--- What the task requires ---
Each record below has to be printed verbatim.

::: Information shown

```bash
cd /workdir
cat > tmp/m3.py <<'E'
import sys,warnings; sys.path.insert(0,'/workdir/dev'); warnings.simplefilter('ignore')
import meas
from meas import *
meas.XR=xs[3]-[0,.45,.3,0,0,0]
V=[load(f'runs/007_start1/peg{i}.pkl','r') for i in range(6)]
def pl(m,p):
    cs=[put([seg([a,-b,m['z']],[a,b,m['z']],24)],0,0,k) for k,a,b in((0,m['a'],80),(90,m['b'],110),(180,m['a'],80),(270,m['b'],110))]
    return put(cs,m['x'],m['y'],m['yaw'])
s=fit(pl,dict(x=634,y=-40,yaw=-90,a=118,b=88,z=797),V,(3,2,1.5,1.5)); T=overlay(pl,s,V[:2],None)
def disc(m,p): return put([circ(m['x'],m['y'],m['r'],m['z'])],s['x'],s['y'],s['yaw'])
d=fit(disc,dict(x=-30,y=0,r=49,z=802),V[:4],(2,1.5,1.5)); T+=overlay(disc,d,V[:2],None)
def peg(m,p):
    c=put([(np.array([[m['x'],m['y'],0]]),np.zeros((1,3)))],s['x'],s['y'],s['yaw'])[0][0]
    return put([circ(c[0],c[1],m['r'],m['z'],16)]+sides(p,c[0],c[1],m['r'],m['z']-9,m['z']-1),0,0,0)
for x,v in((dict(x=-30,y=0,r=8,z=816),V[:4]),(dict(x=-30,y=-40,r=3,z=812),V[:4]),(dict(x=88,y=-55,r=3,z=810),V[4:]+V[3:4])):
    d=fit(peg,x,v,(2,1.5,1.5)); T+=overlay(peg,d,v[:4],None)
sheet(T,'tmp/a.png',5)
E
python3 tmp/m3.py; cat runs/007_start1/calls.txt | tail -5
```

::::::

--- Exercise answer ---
```bash
cd /workdir
cat > tmp/m3.py <<'E'
import sys,warnings; sys.path.insert(0,'/workdir/dev'); warnings.simplefilter('ignore')
import meas
from meas import *
meas.XR=xs[3]-[0,.45,.3,0,0,0]
V=[load(f'runs/007_start1/peg{i}.pkl','r') for i in range(6)]
def pl(m,p):
    cs=[put([seg([a,-b,m['z']],[a,b,m['z']],24)],0,0,k) for k,a,b in((0,m['a'],80),(90,m['b'],110),(180,m['a'],80),(270,m['b'],110))]
    return put(cs,m['x'],m['y'],m['yaw'])
s=fit(pl,dict(x=634,y=-40,yaw=-90,a=118,b=88,z=797),V,(3,2,1.5,1.5)); T=overlay(pl,s,V[:2],None)
def disc(m,p): return put([circ(m['x'],m['y'],m['r'],m['z'])],s['x'],s['y'],s['yaw'])
d=fit(disc,dict(x=-30,y=0,r=49,z=802),V[:4],(2,1.5,1.5)); T+=overlay(disc,d,V[:2],None)
def peg(m,p):
    c=put([(np.array([[m['x'],m['y'],0]]),np.zeros((1,3)))],s['x'],s['y'],s['yaw'])[0][0]
    return put([circ(c[0],c[1],m['r'],m['z'],16)]+sides(p,c[0],c[1],m['r'],m['z']-9,m['z']-1),0,0,0)
for x,v in((dict(x=-30,y=0,r=8,z=816),V[:4]),(dict(x=-30,y=-40,r=3,z=812),V[:4]),(dict(x=88,y=-55,r=3,z=810),V[4:]+V[3:4])):
    d=fit(peg,x,v,(2,1.5,1.5)); T+=overlay(peg,d,v[:4],None)
sheet(T,'tmp/a.png',5)
E
python3 tmp/m3.py; cat runs/007_start1/calls.txt | tail -5
```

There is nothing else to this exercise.